There are 5 groups of positions:

Defenders - 6 on-field players and 2 on bench.

Midfielders - 8 on-field players and 3 on bench.

Rucks - 2 on-field players and 1 on bench.

Forwards - 6 on-field players and 2 on bench.

Flex - 1 on-field player of any position.

=== Captains and vice captains ===
For each round, entrants set a captain, for which their score is doubled. A vice captain is also selected, who gets their score doubled if the player selected as captain does not play.

=== Emergencies ===
Emergencies are used on up to four players on the bench. If a player on the field does not play, the emergency's score for that position (defender, midfielder, ruck or forward) comes on. If there are 2 emergencies in one position, the lowest scoring player comes on for that position (except for players that scored less than 1 point). The Flex player does not have an emergency.

=== Substitutions ===
You can substitute a player at anytime until their match starts. If the player is midfield, the player can only be substituted for a player on the bench from the midfield that is also yet to play. If you have a player listed as midfield and forward, they can be swapped with another player listed as midfield and forward.

=== Trades ===
Each entrant is allocated 40 trades and can perform a maximum of 2 per week (3 in multi-bye rounds), with 5 trade boosts that offer an extra trade per round. Trades can be reversed until the start of the first match for each round.

== Leagues and Groups ==
You can join or be part of 10 leagues. When you join, you will automatically be entered in a league. You will compete head-to-head each round with other people in the league. The league will have its own fixture with 4 points for a win, 2 points for a draw and 0 points for a loss. Public leagues are with random people, while private leagues have a join code. There is a Finals series played out over the last rounds of the AFL season.

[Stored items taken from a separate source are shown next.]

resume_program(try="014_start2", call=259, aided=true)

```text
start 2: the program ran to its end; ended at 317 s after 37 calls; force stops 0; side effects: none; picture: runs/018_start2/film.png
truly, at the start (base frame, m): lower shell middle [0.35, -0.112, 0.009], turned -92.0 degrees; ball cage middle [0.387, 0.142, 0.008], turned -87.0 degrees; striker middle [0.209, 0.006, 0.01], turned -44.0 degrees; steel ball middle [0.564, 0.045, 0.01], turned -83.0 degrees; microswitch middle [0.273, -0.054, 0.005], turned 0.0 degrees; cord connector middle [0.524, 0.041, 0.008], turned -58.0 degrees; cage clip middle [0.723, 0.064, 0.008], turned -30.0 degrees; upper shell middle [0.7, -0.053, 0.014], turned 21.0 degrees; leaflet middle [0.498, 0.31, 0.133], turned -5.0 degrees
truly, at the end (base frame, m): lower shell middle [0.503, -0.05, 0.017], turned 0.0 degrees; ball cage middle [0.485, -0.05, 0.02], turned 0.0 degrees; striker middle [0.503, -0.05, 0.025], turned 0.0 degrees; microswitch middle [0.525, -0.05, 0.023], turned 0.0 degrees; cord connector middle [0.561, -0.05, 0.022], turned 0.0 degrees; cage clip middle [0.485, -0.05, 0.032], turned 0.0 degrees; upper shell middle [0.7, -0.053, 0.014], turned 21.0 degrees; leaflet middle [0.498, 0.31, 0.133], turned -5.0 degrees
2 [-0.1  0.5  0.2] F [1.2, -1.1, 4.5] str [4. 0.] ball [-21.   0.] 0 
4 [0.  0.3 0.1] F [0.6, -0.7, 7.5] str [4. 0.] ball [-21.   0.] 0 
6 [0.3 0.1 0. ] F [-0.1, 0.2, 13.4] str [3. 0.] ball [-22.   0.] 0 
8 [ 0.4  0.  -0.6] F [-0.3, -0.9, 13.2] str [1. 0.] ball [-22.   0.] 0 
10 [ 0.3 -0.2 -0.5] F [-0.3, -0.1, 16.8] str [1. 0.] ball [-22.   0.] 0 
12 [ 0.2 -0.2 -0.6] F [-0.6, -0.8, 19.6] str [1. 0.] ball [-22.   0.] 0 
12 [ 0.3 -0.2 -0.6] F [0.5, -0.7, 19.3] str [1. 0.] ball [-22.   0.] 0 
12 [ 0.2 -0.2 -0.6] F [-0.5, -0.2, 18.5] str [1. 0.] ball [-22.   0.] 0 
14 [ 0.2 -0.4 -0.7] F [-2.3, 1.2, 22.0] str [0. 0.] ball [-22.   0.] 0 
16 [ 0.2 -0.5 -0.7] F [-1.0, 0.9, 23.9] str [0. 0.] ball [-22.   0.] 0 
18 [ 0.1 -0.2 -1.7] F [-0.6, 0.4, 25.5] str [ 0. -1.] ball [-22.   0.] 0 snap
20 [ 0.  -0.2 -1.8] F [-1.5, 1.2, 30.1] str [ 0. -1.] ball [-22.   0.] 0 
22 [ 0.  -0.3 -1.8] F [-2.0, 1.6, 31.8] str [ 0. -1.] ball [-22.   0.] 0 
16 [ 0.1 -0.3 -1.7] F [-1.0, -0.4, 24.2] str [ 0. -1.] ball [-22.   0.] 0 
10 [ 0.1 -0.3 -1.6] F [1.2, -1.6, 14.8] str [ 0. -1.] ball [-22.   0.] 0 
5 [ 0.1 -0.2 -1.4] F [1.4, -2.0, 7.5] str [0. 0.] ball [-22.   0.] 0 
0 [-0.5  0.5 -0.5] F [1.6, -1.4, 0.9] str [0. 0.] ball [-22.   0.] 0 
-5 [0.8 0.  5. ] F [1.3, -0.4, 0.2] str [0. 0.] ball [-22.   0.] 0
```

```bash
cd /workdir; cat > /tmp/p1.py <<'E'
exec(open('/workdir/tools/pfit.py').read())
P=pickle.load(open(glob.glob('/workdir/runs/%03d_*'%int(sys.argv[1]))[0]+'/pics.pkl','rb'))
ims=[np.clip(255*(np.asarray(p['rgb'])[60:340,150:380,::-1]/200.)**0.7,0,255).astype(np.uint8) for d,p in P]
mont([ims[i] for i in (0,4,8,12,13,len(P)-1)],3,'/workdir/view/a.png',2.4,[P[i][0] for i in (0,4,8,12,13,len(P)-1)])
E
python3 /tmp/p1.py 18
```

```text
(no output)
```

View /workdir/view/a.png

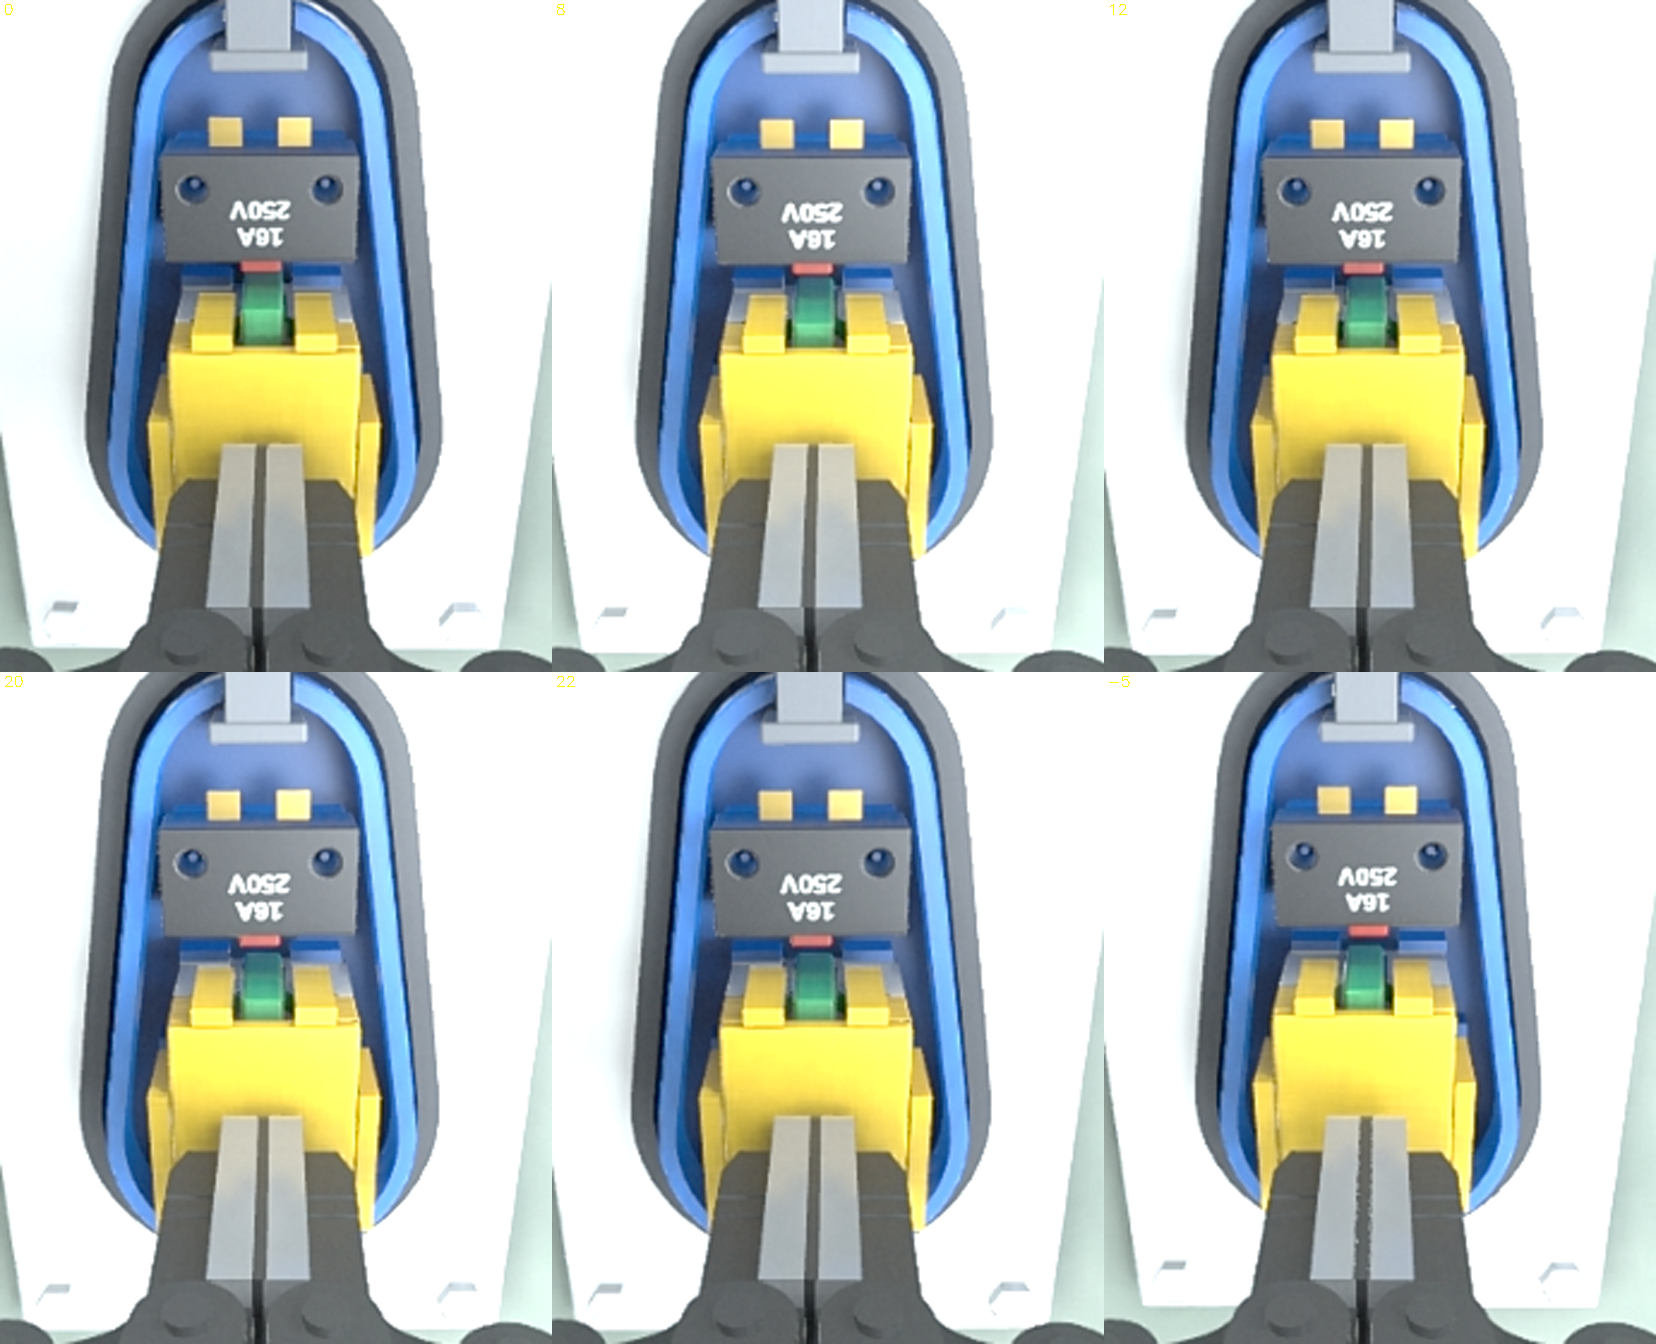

Groups are based on the total number of points and can have an unlimited number of teams.

== Supercoach Plus ==
Costing $29.95 annually, it helps by having a team picker before you can register, optimiser to predict the best possible line up, breakevens, projected scores and players price increases, prediction if players will perform well or poor for the week, bye round indicators, access to Supercoach Plus articles and double prizes for the weekly cash winners.

== Records ==
In Round 7 2006, Jonathan Brown got the highest-ever SuperCoach score—262—against Hawthorn. He got 18 kicks, 7 handballs, 16 marks, 8 goals, 4 behinds, 1 tackle and 1 free kick for. As of March 31, 2025, it remains the record.